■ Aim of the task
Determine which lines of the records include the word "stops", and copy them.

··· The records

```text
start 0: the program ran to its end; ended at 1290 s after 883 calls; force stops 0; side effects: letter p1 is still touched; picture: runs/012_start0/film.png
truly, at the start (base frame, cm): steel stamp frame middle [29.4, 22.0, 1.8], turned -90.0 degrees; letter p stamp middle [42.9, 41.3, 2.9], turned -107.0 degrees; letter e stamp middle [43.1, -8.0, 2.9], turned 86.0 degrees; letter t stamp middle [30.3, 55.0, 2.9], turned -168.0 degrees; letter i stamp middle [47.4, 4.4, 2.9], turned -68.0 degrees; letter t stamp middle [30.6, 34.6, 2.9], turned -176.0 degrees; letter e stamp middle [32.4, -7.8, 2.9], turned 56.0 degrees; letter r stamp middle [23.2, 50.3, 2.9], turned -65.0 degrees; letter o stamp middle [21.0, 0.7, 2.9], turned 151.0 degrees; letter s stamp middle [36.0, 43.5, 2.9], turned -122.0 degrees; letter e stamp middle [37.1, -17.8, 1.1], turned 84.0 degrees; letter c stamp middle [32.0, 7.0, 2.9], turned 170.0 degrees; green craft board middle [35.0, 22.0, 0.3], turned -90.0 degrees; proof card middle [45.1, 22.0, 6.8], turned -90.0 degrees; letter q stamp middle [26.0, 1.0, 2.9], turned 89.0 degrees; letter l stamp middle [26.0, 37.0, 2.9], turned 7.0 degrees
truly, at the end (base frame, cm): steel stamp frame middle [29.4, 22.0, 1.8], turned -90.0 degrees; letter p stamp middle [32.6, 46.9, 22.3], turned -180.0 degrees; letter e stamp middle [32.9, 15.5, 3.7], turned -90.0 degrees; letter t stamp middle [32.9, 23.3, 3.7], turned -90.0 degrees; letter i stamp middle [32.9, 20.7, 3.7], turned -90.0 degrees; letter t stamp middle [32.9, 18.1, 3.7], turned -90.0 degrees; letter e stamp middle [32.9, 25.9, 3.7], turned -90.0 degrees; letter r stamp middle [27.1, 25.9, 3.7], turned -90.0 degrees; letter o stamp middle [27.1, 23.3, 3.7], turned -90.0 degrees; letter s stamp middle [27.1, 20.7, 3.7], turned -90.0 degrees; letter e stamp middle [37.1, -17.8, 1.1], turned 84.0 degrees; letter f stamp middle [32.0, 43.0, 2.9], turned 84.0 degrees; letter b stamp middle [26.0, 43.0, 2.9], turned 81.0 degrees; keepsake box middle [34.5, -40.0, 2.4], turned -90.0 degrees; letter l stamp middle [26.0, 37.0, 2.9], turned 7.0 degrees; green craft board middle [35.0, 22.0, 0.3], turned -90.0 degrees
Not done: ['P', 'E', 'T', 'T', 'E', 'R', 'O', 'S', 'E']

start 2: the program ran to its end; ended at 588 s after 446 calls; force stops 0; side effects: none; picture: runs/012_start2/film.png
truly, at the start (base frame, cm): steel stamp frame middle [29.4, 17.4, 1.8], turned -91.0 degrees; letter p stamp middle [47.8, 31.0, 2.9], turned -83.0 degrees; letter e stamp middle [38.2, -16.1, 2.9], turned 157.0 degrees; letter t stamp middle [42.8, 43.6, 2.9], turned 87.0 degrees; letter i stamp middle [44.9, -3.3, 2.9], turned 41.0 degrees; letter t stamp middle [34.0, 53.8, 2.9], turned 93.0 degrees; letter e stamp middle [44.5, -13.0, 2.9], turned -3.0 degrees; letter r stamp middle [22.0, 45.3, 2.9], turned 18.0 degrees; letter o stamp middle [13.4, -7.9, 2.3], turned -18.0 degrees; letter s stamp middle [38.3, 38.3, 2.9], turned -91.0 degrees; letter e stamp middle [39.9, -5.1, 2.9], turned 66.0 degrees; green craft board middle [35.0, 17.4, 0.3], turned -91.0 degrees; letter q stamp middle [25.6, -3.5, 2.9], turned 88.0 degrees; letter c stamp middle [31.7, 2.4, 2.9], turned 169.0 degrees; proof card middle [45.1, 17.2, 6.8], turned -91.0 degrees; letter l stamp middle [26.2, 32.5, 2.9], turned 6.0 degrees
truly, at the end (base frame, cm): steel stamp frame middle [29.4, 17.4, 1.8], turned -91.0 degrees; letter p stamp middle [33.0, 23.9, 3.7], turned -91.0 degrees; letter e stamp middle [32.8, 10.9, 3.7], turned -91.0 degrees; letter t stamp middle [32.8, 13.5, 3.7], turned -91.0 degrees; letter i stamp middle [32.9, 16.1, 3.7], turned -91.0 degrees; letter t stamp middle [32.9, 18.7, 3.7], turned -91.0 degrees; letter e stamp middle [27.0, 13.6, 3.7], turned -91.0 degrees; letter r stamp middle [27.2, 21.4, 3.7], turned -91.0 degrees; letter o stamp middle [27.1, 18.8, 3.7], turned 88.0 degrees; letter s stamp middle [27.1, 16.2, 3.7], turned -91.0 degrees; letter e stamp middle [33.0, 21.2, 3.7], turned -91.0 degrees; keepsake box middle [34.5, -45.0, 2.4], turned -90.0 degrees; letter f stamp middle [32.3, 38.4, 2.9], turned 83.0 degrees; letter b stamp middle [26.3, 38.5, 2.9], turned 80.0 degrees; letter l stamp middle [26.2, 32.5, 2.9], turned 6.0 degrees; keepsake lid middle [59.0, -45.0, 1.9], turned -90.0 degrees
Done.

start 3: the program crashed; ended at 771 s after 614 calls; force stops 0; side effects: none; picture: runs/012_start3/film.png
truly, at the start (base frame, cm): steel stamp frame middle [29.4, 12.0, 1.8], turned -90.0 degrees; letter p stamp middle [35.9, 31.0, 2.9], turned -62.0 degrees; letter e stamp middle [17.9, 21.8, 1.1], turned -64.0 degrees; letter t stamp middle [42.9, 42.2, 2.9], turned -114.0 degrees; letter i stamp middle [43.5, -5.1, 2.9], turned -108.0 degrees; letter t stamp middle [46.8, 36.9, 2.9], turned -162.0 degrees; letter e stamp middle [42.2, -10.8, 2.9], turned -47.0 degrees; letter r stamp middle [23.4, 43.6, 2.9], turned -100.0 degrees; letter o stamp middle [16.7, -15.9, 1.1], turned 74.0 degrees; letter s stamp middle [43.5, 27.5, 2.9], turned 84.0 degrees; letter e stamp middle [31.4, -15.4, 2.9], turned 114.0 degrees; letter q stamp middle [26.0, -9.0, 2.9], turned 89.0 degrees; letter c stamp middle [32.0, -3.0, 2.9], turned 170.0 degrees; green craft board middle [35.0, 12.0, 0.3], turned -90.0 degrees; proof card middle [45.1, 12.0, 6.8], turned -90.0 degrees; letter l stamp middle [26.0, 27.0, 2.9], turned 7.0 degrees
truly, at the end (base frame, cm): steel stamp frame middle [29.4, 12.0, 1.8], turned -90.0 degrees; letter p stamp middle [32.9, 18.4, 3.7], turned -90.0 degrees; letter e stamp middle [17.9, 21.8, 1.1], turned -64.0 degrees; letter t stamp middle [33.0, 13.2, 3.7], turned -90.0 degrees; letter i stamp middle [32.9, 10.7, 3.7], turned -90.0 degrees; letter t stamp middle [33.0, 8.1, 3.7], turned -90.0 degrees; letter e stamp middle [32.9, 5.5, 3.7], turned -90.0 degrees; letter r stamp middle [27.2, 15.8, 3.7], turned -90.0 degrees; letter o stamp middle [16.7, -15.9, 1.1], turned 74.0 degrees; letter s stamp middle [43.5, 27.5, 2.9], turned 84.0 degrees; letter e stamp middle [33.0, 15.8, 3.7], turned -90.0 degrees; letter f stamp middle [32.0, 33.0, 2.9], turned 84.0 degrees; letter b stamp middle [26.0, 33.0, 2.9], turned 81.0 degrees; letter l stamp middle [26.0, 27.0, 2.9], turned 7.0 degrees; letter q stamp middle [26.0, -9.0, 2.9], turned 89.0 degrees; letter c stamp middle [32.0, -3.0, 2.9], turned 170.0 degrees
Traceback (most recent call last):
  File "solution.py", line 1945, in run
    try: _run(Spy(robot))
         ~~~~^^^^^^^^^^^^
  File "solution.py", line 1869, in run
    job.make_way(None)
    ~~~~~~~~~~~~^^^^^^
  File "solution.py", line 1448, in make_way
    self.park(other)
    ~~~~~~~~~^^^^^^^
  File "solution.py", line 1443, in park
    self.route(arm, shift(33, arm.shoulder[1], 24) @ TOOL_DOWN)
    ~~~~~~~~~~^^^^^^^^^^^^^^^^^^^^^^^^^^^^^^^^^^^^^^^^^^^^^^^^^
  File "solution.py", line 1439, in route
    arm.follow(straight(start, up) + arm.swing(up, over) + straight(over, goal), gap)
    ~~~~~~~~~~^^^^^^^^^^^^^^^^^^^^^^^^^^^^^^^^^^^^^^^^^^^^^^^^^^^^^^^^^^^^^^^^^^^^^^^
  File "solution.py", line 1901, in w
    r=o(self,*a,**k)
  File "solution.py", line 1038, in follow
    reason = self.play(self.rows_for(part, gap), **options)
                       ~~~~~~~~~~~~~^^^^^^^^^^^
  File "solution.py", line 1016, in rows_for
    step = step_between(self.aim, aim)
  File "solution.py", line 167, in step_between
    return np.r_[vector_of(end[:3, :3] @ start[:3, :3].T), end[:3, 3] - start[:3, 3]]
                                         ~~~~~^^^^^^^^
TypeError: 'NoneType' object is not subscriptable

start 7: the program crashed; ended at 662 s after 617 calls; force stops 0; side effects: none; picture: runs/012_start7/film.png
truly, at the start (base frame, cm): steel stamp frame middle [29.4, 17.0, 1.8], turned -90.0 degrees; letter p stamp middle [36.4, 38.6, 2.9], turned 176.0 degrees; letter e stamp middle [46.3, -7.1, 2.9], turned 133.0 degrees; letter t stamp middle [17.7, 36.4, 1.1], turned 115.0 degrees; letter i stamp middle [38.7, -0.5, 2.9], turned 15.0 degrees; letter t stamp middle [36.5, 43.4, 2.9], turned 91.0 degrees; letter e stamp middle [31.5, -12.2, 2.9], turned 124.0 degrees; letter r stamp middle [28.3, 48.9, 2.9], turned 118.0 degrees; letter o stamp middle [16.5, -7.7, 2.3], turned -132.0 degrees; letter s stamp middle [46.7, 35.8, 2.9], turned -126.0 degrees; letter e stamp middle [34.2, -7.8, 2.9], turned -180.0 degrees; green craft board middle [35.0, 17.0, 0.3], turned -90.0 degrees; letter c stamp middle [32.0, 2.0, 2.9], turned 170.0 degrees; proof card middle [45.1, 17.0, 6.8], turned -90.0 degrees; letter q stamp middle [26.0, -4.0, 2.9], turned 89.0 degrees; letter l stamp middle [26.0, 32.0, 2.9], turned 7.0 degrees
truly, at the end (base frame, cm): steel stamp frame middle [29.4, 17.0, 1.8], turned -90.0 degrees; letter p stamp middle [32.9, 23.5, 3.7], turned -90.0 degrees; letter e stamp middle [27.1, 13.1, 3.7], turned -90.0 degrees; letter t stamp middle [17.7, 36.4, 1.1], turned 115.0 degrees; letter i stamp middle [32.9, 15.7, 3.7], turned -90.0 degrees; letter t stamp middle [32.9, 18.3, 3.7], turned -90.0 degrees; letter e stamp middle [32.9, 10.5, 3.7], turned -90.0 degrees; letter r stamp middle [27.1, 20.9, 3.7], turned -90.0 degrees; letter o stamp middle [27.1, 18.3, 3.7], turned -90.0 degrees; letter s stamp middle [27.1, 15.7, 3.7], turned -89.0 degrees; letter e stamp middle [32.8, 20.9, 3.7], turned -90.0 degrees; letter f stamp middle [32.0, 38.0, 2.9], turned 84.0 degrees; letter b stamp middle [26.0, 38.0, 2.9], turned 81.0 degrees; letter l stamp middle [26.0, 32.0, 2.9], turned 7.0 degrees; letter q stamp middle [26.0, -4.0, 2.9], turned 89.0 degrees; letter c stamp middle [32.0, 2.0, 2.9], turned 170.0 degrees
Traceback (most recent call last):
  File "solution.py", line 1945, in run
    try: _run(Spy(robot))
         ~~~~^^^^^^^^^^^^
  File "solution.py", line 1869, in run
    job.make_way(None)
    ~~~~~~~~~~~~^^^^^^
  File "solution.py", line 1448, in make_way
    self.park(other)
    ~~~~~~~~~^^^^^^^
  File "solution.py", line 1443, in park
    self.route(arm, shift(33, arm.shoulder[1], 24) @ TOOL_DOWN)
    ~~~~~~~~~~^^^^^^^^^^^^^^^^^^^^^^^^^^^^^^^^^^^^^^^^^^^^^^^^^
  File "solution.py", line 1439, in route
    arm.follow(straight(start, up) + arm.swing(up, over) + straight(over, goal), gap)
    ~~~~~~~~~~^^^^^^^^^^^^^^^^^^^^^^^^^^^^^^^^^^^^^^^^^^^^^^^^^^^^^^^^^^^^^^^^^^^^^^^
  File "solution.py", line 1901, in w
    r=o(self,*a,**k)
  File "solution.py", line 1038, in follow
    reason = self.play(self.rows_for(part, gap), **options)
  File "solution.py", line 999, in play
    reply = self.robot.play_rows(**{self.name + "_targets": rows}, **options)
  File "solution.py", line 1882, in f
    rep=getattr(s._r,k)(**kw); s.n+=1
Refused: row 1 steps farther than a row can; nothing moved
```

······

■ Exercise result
start 0: the program ran to its end; ended at 1290 s after 883 calls; force stops 0; side effects: letter p1 is still touched; picture: runs/012_start0/film.png
start 2: the program ran to its end; ended at 588 s after 446 calls; force stops 0; side effects: none; picture: runs/012_start2/film.png
start 3: the program crashed; ended at 771 s after 614 calls; force stops 0; side effects: none; picture: runs/012_start3/film.png
start 7: the program crashed; ended at 662 s after 617 calls; force stops 0; side effects: none; picture: runs/012_start7/film.png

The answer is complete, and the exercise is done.